Computational Efficiency
LatentFlowSR achieves a substantial reduction in both parameter count and FLOPs relative to diffusion-based models (e.g., AudioSR, FlashSR), primarily because latent-space modeling allows a lighter generative model (as little as 4–8% the complexity) and single-step ODE integration. This efficiency does not come at the expense of reconstruction quality, as ablations with mel-spectrogram and discrete latent spaces show consistent performance drops.
Ablation and Design Analysis
Ablation studies identify two key drivers of performance:
- Noise-robust autoencoder: When replaced by a plain autoencoder, ViSQOL and LSD decline uniformly, emphasizing the necessity of robust representation learning.
- Latent space selection: Both mel-spectrogram and discrete latent alternatives exhibit inferior high-frequency recovery and spectral detail, demonstrating the superiority of the continuous latent space constructed by the proposed autoencoder.
Theoretical and Practical Implications
LatentFlowSR provides a compelling argument for latent-space CFM as the target configuration for high-fidelity audio super-resolution. The demonstrated one-step inference efficacy, capacity to generalize across disparate audio domains, and strong performance with lightweight architectures challenge the prevailing reliance on waveform or frequency-domain approaches for general audio restoration and modeling.
Potential future developments include:
- Extension to broader, unlabeled audio corpora for open-domain unsupervised generalization.

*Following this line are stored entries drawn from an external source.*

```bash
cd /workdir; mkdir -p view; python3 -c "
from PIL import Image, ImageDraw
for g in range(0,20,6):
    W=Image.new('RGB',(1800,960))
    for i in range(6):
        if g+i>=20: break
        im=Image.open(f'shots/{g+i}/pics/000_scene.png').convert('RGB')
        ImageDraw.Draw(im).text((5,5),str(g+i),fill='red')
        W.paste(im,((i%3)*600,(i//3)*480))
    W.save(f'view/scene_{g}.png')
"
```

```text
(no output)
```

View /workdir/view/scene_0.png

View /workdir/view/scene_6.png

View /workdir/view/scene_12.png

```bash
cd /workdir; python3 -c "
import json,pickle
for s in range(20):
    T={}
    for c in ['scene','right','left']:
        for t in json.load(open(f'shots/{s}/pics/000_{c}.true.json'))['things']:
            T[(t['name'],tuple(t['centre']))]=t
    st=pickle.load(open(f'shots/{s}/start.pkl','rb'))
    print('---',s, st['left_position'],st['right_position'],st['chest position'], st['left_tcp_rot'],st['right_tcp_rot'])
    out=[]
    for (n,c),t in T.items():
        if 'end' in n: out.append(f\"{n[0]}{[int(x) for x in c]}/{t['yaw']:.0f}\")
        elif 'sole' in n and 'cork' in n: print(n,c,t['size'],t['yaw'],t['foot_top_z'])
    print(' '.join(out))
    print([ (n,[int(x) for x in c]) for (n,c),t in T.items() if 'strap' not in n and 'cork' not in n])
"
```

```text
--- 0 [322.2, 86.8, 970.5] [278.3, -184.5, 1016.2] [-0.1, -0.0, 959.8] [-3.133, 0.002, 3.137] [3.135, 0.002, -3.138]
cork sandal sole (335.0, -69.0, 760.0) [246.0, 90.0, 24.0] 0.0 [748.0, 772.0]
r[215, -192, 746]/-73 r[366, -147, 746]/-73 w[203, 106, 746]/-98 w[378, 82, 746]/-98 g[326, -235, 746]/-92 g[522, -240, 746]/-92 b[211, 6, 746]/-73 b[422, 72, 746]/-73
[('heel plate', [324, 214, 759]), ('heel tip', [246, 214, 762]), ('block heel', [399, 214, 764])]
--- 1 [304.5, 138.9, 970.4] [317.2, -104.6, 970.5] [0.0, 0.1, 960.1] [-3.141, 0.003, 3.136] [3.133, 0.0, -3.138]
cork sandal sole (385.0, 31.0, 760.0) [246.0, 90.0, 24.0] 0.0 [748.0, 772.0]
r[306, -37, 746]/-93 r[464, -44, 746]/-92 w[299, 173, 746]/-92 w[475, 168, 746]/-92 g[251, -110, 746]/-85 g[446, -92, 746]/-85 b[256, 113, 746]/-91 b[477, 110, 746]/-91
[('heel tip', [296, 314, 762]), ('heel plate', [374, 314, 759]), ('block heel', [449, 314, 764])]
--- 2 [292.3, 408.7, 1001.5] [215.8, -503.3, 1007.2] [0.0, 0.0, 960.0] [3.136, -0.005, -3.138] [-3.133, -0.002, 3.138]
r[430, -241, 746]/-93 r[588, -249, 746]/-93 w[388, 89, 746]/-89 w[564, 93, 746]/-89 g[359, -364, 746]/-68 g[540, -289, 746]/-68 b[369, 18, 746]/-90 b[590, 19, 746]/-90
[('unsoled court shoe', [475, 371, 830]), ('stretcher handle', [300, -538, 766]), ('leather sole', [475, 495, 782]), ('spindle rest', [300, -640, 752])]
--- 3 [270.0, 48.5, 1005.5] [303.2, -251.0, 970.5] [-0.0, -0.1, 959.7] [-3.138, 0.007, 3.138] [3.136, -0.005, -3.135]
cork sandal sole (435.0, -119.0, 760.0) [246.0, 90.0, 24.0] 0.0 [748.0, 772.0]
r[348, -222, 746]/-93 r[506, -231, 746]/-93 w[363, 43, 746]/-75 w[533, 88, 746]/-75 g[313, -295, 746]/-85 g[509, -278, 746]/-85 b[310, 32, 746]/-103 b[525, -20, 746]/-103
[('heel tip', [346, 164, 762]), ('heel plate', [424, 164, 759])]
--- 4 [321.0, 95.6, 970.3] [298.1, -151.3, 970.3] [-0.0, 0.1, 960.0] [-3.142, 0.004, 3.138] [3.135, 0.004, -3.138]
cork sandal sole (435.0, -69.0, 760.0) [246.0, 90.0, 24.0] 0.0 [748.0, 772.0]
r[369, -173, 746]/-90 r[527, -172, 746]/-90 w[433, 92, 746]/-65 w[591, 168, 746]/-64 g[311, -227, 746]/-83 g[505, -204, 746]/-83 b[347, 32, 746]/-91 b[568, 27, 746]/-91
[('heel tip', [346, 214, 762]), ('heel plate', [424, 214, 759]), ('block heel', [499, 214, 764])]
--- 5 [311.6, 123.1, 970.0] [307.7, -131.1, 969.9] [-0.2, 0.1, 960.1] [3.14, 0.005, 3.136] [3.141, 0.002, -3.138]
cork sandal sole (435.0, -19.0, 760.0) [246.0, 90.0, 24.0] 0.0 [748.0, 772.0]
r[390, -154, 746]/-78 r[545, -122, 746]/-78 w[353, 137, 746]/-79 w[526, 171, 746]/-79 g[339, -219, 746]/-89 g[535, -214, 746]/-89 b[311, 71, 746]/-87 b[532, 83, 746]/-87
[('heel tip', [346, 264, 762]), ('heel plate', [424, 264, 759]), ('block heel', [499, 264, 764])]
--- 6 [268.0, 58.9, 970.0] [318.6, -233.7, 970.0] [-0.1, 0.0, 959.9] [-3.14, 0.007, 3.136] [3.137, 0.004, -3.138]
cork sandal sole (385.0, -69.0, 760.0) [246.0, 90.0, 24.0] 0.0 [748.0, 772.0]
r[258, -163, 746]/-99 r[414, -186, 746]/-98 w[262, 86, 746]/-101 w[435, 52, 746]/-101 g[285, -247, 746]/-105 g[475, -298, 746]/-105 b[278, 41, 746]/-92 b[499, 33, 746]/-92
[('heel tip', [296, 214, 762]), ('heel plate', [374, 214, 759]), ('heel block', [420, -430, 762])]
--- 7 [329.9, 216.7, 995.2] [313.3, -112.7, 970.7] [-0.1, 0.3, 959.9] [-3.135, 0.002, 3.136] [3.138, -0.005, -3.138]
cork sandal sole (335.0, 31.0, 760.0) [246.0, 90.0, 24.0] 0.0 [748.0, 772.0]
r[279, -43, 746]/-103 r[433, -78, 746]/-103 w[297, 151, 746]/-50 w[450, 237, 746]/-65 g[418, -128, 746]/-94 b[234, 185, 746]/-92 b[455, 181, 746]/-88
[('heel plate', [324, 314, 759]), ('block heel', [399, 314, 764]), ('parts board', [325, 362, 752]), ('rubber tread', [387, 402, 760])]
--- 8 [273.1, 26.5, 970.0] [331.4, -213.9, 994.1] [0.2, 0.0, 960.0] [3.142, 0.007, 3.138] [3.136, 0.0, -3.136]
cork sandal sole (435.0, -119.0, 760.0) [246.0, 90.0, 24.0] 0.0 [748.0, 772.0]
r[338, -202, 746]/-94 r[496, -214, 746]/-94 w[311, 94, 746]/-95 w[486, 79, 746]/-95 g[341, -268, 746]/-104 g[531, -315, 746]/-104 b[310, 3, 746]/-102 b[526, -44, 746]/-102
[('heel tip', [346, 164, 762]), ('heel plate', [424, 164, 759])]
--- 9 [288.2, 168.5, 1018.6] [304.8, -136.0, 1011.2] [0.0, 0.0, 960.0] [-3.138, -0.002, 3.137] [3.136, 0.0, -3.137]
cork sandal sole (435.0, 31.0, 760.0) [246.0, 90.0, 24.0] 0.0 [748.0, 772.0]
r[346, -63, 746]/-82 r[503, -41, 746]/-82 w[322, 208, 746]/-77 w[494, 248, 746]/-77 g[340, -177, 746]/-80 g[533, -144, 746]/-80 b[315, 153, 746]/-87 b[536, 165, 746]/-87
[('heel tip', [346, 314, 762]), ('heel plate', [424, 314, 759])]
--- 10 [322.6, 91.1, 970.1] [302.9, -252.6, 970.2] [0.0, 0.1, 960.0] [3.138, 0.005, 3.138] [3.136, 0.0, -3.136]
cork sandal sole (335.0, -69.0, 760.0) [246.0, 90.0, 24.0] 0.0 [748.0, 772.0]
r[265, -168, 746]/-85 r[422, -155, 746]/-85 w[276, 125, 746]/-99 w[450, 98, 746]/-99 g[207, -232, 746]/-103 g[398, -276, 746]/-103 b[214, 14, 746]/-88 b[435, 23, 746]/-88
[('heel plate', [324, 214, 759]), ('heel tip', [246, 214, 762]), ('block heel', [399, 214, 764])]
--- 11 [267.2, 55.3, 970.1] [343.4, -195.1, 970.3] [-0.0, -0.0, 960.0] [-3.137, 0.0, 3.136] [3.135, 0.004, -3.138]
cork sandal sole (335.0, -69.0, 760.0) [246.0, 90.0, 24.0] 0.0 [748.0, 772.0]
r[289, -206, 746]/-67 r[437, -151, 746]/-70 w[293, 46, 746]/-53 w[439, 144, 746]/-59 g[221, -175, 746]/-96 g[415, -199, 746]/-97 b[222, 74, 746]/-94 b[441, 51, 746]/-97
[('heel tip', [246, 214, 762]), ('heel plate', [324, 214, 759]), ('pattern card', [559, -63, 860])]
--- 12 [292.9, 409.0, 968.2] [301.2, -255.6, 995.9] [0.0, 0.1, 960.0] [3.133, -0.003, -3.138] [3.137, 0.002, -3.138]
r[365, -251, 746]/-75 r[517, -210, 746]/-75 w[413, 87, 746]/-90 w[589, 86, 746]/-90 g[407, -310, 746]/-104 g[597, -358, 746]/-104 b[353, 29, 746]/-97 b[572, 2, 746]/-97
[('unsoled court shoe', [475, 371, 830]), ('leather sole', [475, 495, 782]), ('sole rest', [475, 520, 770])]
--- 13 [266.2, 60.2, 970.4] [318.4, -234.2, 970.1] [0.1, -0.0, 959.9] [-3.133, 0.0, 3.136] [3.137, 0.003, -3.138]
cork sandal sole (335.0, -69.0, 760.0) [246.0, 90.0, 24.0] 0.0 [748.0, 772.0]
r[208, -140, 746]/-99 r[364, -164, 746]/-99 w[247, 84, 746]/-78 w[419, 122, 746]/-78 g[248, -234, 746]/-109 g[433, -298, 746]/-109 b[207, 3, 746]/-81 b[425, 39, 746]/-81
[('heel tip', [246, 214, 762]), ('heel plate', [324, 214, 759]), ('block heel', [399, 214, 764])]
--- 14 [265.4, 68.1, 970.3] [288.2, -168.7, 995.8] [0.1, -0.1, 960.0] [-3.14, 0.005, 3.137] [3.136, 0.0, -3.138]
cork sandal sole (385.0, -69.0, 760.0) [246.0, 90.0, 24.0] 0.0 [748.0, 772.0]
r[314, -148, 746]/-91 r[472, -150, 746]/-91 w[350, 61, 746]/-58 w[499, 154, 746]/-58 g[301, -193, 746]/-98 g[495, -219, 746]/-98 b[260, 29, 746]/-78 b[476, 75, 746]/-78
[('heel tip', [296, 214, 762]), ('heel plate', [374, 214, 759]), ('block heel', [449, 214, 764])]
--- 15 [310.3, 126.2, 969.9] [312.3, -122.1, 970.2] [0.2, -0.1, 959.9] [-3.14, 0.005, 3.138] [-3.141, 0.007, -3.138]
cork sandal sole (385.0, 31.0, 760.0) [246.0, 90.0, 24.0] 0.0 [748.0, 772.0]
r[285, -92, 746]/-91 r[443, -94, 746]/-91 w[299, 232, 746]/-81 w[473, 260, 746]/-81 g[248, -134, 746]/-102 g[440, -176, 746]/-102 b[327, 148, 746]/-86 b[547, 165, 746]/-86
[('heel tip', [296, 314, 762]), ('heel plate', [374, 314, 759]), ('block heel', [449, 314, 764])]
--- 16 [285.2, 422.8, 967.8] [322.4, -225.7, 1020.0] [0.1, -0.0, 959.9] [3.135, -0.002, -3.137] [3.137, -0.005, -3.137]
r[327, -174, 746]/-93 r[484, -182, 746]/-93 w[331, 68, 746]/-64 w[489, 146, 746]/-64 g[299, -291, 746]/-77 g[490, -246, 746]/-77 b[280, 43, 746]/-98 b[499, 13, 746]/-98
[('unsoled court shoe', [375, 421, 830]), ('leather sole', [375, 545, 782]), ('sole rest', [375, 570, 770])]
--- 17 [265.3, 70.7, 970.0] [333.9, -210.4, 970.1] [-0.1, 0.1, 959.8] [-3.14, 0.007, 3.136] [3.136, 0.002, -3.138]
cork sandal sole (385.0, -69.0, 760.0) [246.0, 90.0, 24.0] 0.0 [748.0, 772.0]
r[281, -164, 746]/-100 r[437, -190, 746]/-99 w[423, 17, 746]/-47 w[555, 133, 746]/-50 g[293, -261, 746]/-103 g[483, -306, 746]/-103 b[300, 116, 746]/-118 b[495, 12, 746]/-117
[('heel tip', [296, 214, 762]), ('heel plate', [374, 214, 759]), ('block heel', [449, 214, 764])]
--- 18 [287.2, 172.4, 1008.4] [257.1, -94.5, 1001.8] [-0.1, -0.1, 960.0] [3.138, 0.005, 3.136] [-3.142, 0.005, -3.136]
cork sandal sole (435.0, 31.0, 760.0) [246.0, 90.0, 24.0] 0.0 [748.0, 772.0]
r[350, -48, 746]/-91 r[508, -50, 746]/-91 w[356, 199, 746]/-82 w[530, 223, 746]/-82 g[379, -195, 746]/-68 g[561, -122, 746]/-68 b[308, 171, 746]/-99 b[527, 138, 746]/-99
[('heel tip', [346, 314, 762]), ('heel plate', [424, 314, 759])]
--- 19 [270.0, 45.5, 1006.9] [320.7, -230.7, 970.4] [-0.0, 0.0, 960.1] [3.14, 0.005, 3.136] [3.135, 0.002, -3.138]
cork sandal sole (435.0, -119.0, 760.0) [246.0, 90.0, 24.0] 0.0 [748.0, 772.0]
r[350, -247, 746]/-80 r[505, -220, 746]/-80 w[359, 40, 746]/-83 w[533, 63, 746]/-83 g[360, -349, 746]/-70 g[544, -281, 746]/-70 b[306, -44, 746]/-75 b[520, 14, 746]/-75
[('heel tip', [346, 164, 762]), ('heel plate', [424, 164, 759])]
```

- Hybridization with self-supervised or contrastive representation learning for cross-modal alignment.
- Integration into real-time or edge-deployment scenarios, exploiting the low computational footprint for interactive audio tools.
Conclusion
LatentFlowSR systematically advances the state of the art in audio super-resolution by combining noise-robust latent representation learning with conditional flow matching in latent space. The approach enables efficient, robust, and high-quality recovery of high-frequency audio detail across diverse domains, backed by strong theoretical foundations and empirical superiority. This work substantiates continuous latent-space CFM as a preferred backbone for future developments in neural generative audio processing.